Bibliographic record
Abstract
Decarbonizing industries could significantly increase electricity demand, necessitating strategic grid expansion. This study evaluates the impact of decarbonizing the Pulp and Paper Sector under four 2050 scenarios: carbon capture, biomass-based, direct electrification, and indirect electrification. A bottom-up approach is employed to estimate 2020 final energy demand by heat grade and subsector. Both final and primary energy demand systems are modeled, accounting for the efficiencies of end-use technologies and primary energy transformation processes. The analysis compares primary renewable energy demand (electricity and biomass) normalized per ton of equivalent CO2 avoided against a business-as-usual scenario.
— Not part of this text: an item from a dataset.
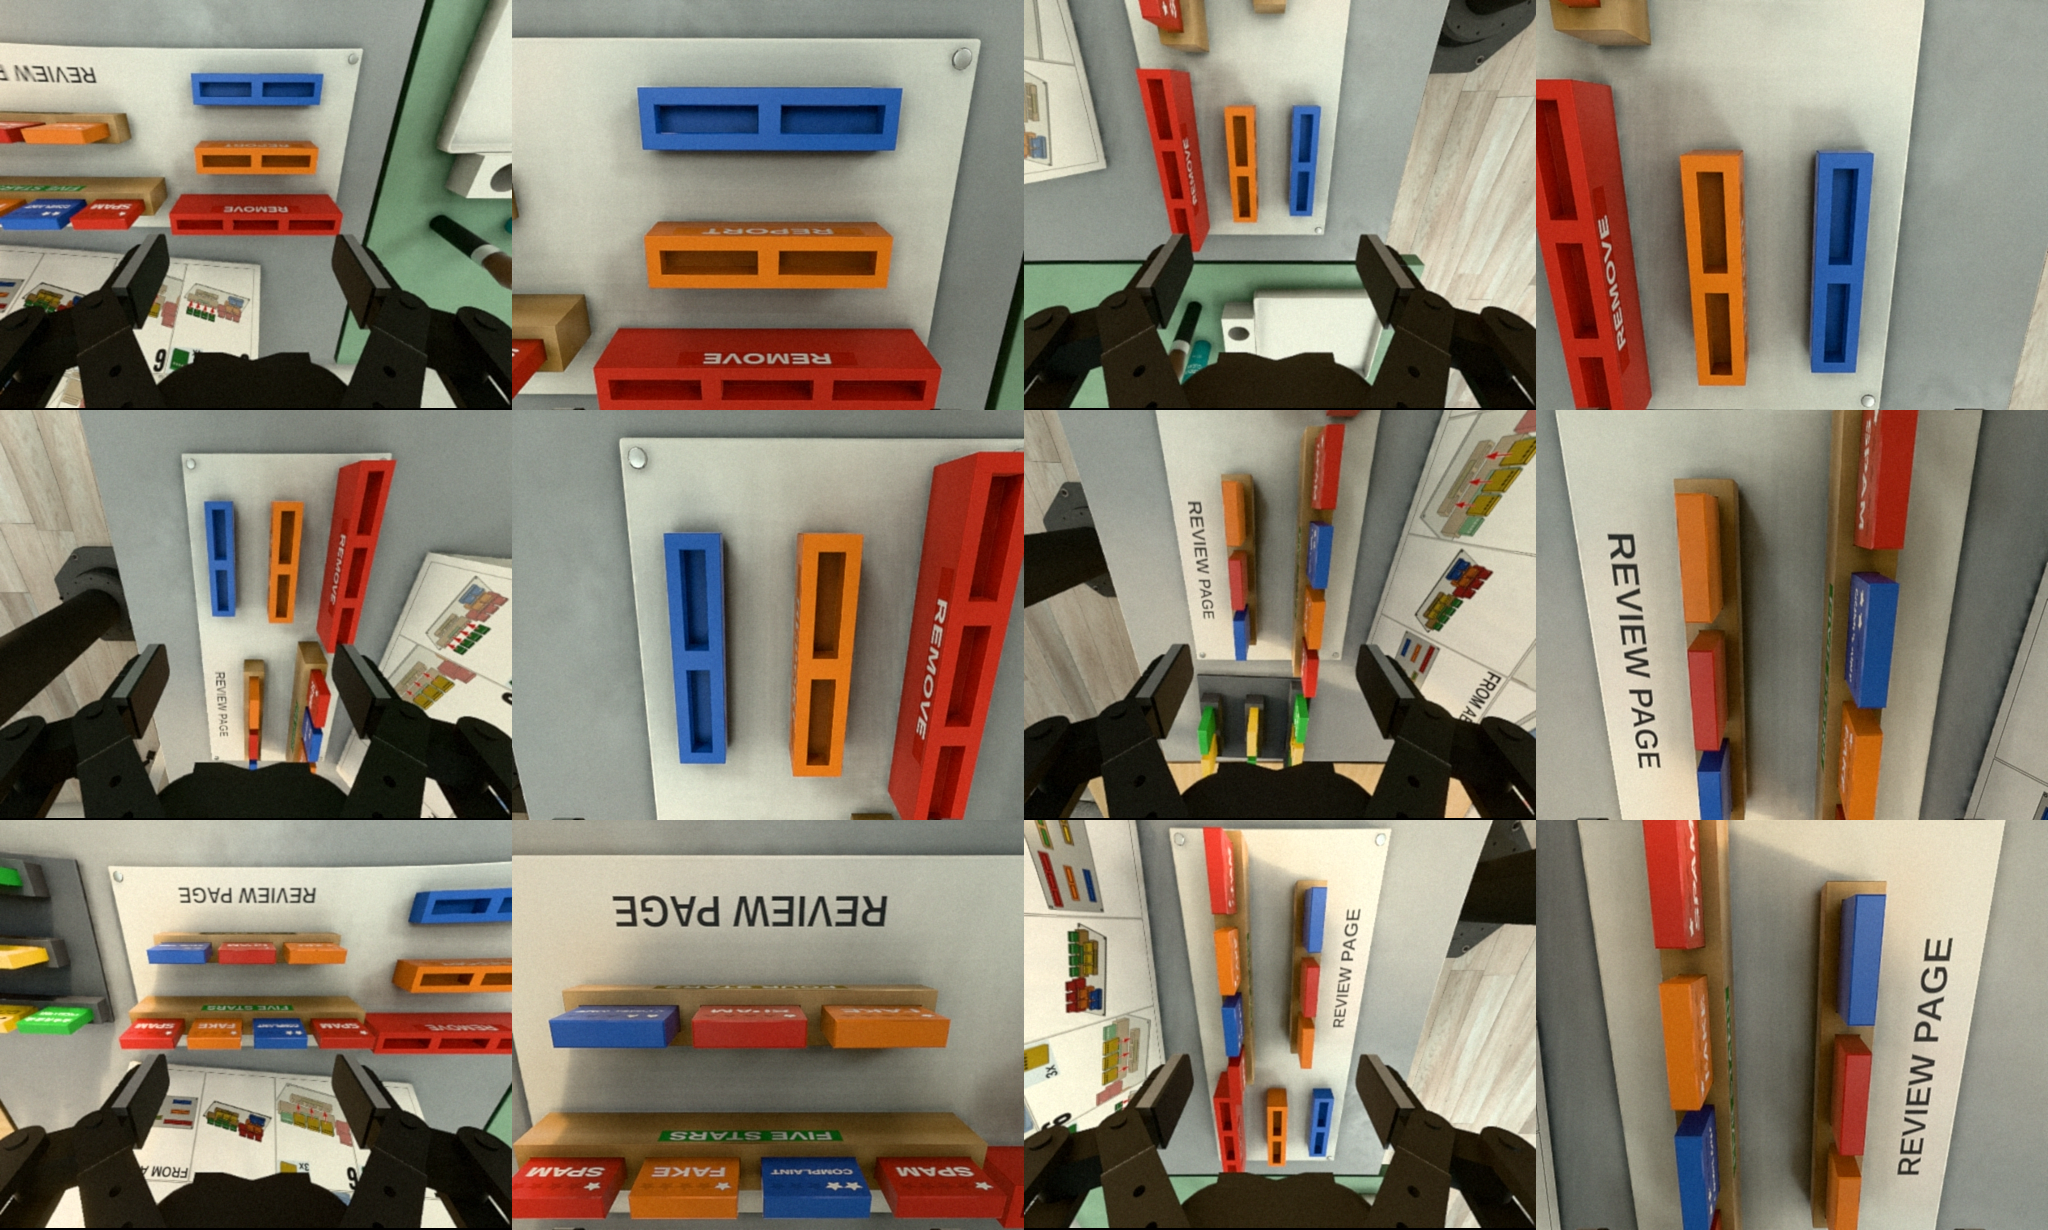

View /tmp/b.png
It also considers the requirements for wood residues, organic waste, and CO2 storage. The carbon capture scenario, while low in electricity demand, requires significant organic waste for renewable natural gas production and 2.6 Mt of CO2 storage to offset direct and indirect emissions, making it the least feasible due to uncertainties around carbon storage in Quebec. Among the remaining scenarios, the direct electrification stands out by offering the lowest primary energy demand. It combines heat pumps with electric boilers for steam production and lime kilns are converted to a plasma-based solution. The study also includes a sensitivity analysis highlighting the potential of energy efficiency measures to ease the burden of decarbonization.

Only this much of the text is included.